To evaluate the validity of the obtained MLP, we selected over ∼4000 structures from the simulated trajectories along the O–O bond lengths at various temperatures for DFT calculations. The root-mean-squared-error (RMSE) and mean-absolute-error (MAE) of predicted energies by MLP are about ∼0.01 eV per atom, and the RMSE and MAE of predicted atomic forces are about ∼0.2 eV Å−1 for all O–O bond lengths. These results indicate that both forces and energies fitted by our MLP have ab initio level accuracy, thus confirming the reliability of our constructed MLP (Fig. 1B, C and S1–S3 in the ESI†). With this accurate MLP, we proceed to determine the free energy profile of O2 dissociation on the Pt15 cluster and compare the results with those obtained from AIMD simulations. At the same time scale of ∼5 ps, the mean forces derived from machine learning accelerated molecular dynamics (MLMD) and AIMD exhibit good agreement, further demonstrating that our MLP is very reliable (see inset in Fig. S4A in the ESI†). However, when extending to the longer time scale, the mean forces obtained by MLMD converge to a different value (Fig. S4B and C in the ESI†), indicating the insufficient timescale of AIMD for describing structural dynamics and highlighting the importance and necessity of MLMD. It should be emphasized that in our works, to guarantee the convergence of the average force and free energy, we sample a total of about ∼thirty million configurations in MLMD trajectories of each catalytic system (Fig. S5 in the ESI†).

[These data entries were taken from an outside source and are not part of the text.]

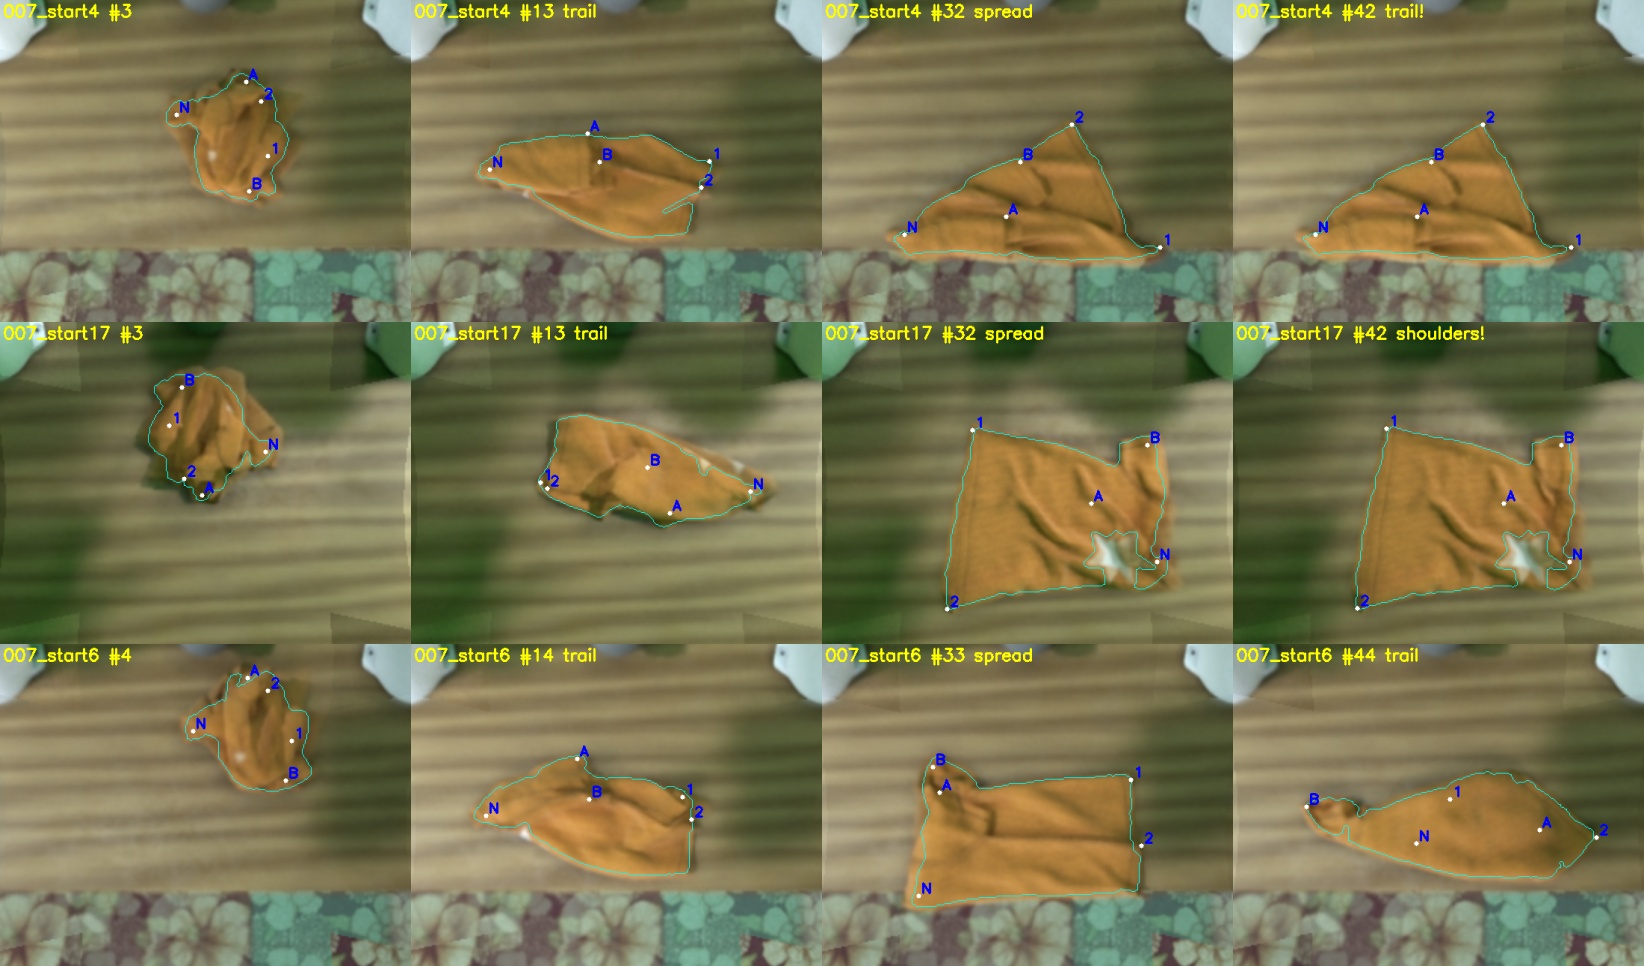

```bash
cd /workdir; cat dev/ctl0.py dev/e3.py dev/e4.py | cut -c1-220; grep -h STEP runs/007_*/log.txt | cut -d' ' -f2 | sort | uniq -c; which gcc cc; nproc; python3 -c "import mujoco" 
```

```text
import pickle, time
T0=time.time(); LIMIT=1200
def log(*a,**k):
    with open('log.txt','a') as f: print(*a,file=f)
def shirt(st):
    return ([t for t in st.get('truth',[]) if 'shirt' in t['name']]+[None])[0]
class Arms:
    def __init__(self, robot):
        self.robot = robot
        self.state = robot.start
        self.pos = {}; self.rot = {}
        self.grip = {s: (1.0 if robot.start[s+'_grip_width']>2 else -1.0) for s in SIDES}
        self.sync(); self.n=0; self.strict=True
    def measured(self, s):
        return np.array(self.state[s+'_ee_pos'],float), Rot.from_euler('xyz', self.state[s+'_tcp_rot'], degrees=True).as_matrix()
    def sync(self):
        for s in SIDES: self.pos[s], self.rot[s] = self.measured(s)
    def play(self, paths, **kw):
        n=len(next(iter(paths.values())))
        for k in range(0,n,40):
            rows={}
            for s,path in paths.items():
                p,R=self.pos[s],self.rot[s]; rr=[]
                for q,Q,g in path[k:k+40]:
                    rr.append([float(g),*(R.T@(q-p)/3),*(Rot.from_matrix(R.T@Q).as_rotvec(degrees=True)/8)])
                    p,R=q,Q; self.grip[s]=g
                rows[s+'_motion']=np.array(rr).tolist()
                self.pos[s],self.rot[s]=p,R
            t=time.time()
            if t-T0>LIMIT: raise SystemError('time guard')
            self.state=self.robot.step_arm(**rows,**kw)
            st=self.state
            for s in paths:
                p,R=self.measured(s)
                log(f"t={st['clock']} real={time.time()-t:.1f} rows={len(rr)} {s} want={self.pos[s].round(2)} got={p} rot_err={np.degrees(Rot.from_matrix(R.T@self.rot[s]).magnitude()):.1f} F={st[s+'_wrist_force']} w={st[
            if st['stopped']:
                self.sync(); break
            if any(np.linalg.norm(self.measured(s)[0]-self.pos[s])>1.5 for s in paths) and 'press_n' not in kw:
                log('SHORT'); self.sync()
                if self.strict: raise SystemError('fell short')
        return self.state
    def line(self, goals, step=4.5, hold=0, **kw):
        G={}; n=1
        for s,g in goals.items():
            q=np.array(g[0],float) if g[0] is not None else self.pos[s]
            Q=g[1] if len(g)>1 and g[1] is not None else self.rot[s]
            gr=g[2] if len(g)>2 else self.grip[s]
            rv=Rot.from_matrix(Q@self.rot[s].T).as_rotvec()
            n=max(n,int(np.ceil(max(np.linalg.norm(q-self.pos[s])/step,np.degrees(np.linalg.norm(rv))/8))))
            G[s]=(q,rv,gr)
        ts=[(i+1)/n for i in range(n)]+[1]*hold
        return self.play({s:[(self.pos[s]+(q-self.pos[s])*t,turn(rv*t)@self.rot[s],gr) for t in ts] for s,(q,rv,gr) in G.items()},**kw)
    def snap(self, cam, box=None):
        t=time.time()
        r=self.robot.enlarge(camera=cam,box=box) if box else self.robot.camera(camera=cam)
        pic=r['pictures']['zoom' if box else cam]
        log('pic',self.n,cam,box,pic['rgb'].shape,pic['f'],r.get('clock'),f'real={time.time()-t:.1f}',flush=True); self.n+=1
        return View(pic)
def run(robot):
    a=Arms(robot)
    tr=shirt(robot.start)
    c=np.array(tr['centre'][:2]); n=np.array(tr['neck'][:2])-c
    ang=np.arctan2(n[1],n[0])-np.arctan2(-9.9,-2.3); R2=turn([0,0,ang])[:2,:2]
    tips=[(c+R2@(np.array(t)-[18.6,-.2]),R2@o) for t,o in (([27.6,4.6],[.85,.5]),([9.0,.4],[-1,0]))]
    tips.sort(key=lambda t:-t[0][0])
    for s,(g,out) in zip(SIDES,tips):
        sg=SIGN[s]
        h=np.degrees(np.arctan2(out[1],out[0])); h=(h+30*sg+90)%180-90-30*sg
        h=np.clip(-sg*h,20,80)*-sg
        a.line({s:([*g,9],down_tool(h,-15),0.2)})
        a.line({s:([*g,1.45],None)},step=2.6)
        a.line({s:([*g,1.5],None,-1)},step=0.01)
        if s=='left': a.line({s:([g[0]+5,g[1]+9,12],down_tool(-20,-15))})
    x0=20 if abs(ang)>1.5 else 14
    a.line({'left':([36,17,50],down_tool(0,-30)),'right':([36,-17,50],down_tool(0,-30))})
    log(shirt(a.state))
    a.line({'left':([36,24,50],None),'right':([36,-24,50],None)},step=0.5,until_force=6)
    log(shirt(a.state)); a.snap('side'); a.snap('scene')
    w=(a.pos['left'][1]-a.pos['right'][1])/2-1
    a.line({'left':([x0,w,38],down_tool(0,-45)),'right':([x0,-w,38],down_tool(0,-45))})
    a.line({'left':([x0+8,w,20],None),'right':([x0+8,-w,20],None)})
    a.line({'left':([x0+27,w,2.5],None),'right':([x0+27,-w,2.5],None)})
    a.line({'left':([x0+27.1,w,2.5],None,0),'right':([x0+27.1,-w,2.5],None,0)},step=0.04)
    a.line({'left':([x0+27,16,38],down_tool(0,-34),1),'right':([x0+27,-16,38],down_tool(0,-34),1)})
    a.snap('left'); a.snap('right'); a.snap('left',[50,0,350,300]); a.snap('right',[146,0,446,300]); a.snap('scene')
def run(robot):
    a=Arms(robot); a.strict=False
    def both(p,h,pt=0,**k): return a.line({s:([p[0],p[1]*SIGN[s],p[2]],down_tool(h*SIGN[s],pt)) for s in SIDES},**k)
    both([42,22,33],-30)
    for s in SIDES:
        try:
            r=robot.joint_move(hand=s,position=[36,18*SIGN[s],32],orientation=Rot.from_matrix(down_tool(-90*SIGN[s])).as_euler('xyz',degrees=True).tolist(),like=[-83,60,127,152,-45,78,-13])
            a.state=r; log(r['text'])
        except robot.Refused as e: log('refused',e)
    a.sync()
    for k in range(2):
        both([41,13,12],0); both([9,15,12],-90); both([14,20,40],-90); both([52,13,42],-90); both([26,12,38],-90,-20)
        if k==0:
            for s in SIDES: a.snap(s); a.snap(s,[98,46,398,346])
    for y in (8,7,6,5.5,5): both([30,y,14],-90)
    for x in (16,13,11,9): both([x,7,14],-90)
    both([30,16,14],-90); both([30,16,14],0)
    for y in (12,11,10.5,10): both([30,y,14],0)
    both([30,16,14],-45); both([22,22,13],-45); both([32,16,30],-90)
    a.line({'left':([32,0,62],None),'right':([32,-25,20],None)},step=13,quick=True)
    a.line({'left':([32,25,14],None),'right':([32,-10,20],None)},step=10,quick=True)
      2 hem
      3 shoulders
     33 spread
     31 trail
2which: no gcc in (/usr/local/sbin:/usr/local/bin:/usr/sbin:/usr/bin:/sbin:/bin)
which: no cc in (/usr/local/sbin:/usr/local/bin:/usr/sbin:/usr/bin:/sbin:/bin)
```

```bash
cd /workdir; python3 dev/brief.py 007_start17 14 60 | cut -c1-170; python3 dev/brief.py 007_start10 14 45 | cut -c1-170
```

To study catalyst dynamics under confinement, we calculate the free energy profiles of O2 dissociation on a confined Pt15 cluster in a CNT (Pt15@CNT) at different temperatures using MLMD. Fig. 2A gives a representative snapshot of the Pt15@CNT from the MLMD trajectory. For comparison, we also investigate the O2 dissociation on the Pt15 cluster supported outside the CNT (Pt15/CNT) (Fig. 2B). It is worth noting that the temperature dependence of the ΔrG and ΔrS for the confined and supported clusters are very similar to those for the bare Pt15 cluster (Fig. 2C, D and S8–S12 in the ESI†), in which significant increases in ΔrG and reverse peaks in ΔrS are observed in the intermediate temperature range for all three systems.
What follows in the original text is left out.